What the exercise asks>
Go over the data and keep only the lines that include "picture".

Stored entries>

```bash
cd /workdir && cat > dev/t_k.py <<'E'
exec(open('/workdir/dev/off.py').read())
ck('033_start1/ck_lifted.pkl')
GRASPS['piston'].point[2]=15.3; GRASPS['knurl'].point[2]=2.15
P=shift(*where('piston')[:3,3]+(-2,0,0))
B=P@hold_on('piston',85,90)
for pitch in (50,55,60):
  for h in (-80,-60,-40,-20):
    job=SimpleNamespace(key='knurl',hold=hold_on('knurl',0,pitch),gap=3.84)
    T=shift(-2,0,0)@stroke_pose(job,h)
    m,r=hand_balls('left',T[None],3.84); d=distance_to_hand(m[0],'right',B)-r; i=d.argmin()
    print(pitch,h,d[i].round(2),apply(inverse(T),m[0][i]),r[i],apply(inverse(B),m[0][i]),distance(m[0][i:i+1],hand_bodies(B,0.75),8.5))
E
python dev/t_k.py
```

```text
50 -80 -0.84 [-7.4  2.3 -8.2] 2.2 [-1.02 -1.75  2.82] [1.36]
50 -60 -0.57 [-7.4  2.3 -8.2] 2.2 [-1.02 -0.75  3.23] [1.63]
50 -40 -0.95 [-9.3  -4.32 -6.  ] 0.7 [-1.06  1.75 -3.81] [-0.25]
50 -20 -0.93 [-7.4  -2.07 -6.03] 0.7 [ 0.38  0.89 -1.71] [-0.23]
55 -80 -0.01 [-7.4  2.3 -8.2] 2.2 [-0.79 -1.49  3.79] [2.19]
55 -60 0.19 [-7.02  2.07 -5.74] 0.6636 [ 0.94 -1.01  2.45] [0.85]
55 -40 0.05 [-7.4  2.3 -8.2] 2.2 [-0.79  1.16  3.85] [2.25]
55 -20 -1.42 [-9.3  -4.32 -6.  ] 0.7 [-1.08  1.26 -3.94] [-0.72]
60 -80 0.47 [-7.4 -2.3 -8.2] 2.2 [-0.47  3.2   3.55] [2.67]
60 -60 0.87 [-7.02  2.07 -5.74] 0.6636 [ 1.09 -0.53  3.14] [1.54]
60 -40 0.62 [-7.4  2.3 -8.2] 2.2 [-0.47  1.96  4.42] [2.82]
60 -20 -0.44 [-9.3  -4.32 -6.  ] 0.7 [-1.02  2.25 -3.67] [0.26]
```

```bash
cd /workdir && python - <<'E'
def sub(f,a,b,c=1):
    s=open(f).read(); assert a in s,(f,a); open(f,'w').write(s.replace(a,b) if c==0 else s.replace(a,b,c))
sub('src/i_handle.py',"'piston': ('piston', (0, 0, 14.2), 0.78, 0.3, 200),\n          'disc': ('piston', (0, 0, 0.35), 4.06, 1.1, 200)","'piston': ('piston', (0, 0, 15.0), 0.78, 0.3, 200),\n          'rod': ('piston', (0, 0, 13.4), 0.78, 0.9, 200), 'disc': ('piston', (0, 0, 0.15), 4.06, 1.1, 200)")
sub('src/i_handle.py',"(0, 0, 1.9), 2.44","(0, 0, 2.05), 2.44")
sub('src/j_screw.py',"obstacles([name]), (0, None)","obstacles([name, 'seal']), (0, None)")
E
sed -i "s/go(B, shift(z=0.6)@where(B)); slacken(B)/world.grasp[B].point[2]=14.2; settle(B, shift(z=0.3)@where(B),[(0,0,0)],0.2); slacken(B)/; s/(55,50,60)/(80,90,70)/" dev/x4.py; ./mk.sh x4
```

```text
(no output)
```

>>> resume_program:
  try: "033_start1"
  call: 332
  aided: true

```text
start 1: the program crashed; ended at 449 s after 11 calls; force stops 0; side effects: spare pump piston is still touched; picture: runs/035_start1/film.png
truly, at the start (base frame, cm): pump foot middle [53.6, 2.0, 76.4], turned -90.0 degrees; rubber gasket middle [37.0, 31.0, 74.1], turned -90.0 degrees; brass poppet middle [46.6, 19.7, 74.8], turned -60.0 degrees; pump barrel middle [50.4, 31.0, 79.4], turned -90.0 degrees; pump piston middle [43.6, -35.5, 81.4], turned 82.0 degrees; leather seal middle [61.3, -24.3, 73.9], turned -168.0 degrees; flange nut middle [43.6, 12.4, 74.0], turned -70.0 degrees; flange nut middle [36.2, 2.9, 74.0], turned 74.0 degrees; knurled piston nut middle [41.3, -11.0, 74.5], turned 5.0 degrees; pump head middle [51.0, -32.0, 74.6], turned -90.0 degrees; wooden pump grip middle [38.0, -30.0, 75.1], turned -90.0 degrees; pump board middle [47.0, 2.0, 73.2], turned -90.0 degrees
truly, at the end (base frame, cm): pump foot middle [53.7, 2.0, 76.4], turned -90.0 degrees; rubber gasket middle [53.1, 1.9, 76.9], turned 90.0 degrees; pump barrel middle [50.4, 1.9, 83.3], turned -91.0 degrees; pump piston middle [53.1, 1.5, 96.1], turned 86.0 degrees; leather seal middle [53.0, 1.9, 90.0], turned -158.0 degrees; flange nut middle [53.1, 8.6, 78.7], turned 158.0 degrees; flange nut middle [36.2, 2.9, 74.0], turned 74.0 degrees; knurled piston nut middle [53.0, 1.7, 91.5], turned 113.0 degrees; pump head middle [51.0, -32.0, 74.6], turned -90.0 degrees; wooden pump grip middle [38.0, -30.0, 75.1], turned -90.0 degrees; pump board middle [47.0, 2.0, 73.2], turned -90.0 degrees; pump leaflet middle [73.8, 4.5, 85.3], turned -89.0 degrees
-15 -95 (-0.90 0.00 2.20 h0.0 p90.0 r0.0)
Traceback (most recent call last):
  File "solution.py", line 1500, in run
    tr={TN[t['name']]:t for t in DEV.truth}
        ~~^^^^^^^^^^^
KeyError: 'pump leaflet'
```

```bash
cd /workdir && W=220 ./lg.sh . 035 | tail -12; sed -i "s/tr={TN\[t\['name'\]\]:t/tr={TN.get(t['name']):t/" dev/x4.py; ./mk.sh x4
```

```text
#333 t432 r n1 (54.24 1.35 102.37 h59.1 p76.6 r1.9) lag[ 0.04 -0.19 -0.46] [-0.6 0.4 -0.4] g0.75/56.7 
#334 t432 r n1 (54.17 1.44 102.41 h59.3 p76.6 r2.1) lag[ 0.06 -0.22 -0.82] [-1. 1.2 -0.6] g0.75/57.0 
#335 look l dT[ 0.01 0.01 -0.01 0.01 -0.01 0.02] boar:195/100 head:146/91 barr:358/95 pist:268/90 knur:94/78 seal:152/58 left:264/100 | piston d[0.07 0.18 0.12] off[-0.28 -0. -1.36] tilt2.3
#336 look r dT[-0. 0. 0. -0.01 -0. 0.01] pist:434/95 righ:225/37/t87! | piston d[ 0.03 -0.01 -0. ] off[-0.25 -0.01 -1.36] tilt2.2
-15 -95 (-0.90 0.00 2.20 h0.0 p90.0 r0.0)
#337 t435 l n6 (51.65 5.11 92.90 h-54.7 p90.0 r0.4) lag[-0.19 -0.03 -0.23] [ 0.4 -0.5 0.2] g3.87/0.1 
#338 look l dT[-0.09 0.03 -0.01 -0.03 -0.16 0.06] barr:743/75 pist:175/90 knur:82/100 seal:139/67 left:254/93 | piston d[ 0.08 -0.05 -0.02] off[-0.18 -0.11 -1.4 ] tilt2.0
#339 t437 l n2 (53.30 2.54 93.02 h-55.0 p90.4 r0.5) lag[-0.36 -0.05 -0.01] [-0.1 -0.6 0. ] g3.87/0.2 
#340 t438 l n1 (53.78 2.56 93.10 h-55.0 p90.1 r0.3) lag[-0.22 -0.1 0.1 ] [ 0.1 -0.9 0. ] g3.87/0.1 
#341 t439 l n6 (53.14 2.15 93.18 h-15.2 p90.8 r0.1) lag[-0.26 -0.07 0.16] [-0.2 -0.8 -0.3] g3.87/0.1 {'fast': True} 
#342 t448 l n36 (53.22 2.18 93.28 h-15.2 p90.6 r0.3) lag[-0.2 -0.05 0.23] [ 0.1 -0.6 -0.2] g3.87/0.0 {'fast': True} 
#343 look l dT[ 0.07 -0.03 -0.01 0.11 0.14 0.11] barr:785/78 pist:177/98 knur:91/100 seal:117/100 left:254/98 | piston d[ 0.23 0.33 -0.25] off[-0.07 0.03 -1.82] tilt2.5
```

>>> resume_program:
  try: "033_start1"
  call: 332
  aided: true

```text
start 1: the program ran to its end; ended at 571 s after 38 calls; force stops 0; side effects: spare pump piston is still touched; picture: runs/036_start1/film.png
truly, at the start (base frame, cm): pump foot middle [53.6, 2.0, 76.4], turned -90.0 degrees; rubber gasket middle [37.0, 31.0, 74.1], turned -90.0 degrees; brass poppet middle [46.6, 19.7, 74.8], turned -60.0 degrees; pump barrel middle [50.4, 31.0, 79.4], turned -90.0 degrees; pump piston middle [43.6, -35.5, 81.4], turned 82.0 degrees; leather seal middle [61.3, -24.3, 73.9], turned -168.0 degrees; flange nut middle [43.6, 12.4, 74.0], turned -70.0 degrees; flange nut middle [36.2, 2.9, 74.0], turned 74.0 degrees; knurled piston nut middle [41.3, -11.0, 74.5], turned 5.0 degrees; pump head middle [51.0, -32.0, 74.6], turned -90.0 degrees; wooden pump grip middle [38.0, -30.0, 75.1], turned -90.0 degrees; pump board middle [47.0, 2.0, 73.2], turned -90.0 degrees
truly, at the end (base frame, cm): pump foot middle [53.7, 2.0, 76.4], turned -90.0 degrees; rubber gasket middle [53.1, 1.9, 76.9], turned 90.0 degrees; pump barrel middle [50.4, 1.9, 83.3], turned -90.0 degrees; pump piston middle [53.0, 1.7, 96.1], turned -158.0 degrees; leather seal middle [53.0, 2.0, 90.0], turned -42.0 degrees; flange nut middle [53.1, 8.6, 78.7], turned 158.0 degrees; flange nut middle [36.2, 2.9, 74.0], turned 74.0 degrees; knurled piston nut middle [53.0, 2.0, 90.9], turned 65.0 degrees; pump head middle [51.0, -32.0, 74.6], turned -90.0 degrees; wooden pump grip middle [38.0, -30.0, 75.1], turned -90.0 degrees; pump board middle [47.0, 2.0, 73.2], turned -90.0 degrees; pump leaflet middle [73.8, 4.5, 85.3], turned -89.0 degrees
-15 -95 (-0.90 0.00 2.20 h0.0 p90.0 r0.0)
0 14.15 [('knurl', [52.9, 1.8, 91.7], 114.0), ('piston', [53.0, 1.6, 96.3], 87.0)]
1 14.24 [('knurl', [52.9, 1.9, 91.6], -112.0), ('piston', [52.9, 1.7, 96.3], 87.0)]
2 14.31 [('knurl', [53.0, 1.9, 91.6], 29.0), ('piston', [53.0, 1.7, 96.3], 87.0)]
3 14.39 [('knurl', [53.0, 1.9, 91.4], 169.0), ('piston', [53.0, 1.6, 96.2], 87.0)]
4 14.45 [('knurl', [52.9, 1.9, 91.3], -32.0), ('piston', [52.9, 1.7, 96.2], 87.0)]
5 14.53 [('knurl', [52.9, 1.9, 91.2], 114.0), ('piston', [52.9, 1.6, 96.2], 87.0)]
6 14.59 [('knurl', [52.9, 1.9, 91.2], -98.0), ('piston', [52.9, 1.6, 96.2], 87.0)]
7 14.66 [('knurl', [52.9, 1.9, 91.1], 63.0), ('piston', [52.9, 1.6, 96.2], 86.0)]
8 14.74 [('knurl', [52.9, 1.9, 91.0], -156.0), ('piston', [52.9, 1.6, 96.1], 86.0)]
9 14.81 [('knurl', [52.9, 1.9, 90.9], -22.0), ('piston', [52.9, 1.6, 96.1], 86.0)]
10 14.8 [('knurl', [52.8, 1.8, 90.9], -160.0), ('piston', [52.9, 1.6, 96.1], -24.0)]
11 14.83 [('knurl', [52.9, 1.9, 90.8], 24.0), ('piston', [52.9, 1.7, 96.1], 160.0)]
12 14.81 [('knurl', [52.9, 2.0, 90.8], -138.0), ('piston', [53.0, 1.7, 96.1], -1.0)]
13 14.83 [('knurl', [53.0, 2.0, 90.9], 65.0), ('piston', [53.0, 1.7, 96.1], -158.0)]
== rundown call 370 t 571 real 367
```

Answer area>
start 1: the program crashed; ended at 449 s after 11 calls; force stops 0; side effects: spare pump piston is still touched; picture: runs/035_start1/film.png
start 1: the program ran to its end; ended at 571 s after 38 calls; force stops 0; side effects: spare pump piston is still touched; picture: runs/036_start1/film.png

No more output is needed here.